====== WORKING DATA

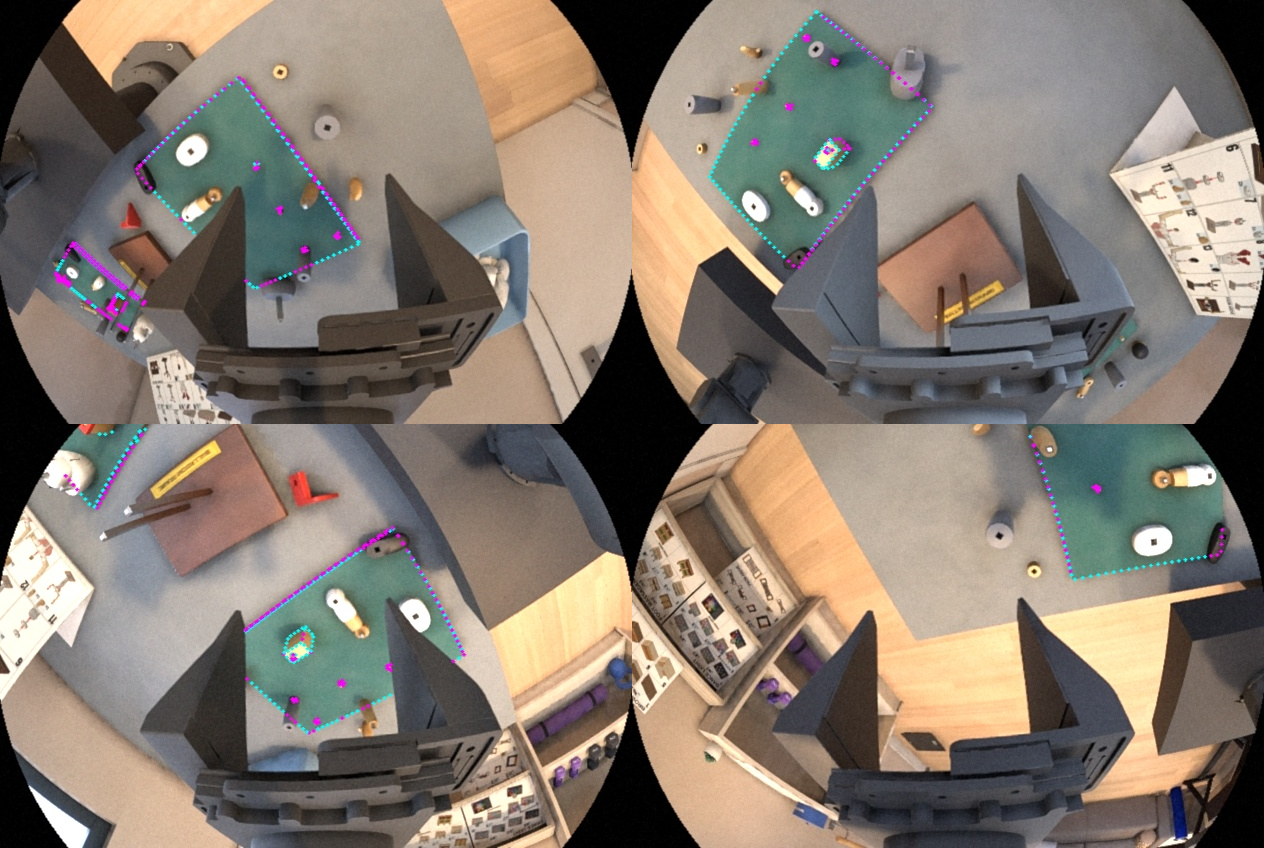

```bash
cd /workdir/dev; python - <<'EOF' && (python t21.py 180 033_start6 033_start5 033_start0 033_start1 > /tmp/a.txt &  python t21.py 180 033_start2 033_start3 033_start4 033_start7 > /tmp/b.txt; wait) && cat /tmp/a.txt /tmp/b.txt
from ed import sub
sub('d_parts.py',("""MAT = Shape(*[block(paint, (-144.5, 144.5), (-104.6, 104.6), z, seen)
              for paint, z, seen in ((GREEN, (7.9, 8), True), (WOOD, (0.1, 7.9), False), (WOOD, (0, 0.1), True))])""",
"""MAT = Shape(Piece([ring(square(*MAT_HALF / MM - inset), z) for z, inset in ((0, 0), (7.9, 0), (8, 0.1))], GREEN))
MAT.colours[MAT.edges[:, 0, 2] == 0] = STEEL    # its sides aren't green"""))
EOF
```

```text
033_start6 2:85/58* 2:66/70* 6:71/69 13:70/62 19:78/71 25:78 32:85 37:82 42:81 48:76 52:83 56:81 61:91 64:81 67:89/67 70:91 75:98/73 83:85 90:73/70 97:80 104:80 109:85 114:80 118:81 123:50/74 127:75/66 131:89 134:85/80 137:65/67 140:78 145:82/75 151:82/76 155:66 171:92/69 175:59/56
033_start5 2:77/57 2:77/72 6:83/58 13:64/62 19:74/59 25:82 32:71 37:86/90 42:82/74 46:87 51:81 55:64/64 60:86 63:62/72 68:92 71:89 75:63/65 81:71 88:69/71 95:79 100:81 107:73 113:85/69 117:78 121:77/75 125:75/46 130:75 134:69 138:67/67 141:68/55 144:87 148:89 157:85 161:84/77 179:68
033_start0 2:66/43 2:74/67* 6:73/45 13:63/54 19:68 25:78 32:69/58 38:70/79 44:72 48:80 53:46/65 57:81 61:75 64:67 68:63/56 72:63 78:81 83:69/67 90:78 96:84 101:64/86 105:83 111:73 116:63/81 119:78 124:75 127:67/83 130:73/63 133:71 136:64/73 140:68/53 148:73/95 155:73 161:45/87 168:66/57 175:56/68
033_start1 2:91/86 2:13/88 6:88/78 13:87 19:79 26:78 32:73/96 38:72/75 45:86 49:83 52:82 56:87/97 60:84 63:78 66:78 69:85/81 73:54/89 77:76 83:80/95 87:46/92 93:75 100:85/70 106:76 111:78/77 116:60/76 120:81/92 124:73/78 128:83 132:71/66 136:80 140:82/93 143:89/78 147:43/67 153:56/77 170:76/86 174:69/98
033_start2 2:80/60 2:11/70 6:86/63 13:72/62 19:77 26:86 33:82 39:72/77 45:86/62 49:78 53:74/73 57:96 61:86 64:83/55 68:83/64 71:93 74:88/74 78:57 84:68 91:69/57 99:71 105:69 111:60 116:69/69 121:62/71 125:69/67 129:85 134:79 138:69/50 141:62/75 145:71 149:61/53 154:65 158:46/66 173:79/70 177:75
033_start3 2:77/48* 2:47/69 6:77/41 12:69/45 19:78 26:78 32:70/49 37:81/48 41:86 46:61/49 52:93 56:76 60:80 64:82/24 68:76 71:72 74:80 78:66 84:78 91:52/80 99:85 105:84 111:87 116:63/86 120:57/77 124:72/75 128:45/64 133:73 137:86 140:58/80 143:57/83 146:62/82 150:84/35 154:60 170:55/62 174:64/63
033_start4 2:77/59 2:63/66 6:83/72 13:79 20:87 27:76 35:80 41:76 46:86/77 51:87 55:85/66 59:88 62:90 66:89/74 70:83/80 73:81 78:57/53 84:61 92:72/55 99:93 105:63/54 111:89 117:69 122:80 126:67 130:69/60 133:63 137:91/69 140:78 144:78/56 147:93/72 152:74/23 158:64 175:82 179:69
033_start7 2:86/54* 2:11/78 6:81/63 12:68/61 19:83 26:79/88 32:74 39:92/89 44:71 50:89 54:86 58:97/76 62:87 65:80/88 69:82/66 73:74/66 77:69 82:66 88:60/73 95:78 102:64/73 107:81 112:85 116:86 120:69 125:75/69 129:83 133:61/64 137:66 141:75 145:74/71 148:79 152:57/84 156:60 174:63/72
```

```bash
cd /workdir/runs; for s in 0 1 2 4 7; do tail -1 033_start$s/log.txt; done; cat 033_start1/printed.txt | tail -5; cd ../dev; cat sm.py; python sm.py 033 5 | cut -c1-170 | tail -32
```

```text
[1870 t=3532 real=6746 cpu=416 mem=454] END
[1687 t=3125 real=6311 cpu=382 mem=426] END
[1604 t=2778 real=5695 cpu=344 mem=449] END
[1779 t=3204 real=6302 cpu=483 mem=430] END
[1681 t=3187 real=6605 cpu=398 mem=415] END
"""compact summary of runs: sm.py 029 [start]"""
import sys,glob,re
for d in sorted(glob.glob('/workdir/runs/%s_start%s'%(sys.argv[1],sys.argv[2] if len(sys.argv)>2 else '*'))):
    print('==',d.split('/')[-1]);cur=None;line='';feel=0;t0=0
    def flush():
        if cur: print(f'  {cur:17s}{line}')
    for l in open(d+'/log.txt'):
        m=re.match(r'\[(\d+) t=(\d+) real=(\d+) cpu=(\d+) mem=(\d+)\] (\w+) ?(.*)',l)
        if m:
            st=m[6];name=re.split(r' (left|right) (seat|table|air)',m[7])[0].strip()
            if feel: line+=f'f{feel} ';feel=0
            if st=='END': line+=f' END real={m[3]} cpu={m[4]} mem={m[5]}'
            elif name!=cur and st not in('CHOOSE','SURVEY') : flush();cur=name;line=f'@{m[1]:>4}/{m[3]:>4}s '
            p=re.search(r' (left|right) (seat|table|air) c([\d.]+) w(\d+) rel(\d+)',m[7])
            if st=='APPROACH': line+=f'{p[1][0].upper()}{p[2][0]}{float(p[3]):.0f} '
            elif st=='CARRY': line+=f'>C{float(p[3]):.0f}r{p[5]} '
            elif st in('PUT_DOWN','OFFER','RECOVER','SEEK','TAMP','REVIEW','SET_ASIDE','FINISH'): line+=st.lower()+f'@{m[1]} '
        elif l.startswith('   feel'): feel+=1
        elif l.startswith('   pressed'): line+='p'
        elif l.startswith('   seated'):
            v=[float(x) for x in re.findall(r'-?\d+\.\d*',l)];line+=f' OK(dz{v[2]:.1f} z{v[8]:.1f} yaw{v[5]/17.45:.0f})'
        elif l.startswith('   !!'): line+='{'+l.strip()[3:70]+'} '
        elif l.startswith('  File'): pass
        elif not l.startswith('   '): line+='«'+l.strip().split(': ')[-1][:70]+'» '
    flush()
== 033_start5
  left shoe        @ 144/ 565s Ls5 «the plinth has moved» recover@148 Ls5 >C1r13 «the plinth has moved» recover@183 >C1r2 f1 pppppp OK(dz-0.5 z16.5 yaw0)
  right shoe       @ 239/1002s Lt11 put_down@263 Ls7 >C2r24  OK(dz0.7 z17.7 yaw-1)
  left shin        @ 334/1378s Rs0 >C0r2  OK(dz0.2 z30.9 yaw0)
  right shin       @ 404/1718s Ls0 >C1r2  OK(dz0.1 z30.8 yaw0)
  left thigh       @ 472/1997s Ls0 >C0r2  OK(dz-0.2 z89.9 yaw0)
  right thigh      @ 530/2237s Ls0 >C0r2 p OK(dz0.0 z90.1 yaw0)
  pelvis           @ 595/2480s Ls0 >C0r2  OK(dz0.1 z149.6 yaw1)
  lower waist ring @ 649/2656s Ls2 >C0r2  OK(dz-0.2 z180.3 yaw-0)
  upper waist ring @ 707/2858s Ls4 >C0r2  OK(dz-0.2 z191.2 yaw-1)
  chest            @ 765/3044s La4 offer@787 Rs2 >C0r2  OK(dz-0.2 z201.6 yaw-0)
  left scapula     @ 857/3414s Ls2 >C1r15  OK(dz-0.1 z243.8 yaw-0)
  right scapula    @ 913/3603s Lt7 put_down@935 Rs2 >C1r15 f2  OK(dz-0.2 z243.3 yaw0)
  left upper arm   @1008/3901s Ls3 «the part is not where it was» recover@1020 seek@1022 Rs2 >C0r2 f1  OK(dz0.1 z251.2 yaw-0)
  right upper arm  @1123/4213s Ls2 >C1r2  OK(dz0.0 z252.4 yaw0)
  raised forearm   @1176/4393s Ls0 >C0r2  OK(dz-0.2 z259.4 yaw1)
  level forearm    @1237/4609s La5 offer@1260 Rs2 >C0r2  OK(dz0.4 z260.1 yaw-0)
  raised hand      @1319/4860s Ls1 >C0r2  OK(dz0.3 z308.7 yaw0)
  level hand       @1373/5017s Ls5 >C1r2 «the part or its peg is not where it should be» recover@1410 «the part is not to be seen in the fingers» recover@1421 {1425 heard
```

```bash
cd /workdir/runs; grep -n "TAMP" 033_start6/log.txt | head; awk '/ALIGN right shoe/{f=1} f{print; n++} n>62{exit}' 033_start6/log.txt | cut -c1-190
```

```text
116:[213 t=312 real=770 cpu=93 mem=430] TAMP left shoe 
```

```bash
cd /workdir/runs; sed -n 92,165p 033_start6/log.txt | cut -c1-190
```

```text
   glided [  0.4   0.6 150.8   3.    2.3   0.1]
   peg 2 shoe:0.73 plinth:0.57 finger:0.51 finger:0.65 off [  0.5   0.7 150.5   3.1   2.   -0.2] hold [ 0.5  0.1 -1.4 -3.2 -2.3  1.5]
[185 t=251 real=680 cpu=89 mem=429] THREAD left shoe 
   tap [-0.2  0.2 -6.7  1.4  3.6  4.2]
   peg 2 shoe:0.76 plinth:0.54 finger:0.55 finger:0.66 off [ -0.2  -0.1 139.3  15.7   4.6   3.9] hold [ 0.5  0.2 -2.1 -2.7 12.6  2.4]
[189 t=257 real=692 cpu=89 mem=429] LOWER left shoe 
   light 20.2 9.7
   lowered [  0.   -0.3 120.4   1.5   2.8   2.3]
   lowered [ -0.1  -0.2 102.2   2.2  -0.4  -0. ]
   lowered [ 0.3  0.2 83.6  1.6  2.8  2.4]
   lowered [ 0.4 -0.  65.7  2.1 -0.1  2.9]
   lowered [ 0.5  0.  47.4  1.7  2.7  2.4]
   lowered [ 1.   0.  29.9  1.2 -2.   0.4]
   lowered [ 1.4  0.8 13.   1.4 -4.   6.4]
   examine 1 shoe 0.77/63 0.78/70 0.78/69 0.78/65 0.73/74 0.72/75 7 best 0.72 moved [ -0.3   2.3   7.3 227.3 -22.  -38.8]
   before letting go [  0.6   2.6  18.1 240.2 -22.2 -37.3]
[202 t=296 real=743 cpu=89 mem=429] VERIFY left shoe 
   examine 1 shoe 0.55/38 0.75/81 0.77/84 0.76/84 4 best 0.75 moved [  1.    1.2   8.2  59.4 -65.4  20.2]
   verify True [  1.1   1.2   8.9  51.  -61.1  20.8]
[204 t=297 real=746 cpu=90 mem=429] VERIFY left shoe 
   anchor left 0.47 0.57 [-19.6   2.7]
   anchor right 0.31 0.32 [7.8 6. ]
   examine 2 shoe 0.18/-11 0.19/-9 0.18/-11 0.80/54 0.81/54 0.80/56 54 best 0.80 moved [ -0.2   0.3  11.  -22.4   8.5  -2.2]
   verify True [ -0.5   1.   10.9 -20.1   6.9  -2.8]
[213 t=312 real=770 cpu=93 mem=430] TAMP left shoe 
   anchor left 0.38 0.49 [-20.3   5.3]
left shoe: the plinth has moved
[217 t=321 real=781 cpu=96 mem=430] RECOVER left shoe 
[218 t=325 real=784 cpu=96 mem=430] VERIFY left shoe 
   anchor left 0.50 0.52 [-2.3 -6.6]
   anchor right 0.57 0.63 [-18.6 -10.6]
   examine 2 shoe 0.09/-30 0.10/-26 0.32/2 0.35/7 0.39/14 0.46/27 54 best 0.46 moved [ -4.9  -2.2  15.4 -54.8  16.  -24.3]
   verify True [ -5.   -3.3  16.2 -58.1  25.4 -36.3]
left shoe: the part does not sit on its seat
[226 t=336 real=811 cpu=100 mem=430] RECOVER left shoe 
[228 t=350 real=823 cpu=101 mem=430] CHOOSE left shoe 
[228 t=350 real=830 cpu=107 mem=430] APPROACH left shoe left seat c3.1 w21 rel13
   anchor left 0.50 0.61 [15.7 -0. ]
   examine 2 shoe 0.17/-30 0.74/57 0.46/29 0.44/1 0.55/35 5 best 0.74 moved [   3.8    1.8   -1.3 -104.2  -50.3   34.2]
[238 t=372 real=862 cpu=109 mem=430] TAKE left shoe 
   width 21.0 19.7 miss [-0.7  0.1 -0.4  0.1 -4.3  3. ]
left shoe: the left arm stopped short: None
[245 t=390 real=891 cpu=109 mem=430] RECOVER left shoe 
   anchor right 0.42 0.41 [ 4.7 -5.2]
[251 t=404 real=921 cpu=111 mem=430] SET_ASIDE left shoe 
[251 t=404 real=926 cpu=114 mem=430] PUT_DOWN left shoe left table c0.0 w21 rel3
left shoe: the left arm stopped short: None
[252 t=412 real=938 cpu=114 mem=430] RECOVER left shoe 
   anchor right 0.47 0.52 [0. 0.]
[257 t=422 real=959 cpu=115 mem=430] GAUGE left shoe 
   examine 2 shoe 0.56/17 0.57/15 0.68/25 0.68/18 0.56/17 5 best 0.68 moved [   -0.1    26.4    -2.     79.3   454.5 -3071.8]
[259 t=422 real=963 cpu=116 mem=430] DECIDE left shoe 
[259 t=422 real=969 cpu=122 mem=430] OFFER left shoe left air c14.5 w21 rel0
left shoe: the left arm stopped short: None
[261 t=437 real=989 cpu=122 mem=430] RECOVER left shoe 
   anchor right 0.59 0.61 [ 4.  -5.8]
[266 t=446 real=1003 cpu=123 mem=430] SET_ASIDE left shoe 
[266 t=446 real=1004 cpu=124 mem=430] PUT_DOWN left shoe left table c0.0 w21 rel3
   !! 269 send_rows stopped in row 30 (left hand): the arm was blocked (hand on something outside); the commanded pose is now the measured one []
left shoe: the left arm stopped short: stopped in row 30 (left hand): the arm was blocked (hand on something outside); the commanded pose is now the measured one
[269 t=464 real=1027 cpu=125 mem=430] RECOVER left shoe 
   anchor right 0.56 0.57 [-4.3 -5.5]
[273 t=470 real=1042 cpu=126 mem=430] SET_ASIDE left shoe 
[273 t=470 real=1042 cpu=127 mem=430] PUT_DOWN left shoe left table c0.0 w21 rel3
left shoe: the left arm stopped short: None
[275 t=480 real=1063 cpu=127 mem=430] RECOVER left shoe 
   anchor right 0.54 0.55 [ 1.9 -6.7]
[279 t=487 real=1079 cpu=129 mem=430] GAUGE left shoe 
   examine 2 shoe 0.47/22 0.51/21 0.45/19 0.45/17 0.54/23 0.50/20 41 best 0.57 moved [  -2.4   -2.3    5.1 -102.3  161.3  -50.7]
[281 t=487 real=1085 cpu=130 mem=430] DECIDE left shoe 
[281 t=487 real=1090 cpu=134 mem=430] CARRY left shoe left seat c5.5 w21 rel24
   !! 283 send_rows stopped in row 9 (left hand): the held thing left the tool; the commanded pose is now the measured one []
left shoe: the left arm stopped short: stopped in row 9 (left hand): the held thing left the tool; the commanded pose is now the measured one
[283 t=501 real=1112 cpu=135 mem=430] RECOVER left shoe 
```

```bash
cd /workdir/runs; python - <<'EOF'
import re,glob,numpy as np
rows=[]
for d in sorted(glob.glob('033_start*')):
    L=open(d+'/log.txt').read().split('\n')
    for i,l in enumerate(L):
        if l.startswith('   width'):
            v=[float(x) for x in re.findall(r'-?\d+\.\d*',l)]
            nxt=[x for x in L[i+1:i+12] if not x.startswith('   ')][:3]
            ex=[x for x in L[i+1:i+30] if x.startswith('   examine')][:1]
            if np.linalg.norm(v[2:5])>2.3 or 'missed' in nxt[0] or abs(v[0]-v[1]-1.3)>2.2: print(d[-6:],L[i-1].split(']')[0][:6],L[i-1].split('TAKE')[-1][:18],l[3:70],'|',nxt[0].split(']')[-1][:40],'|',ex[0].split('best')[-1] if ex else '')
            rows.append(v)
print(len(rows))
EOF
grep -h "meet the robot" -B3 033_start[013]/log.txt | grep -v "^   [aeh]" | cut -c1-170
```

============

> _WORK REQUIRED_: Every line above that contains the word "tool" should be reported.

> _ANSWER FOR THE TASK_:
   !! 283 send_rows stopped in row 9 (left hand): the held thing left the tool; the commanded pose is now the measured one []
left shoe: the left arm stopped short: stopped in row 9 (left hand): the held thing left the tool; the commanded pose is now the measured one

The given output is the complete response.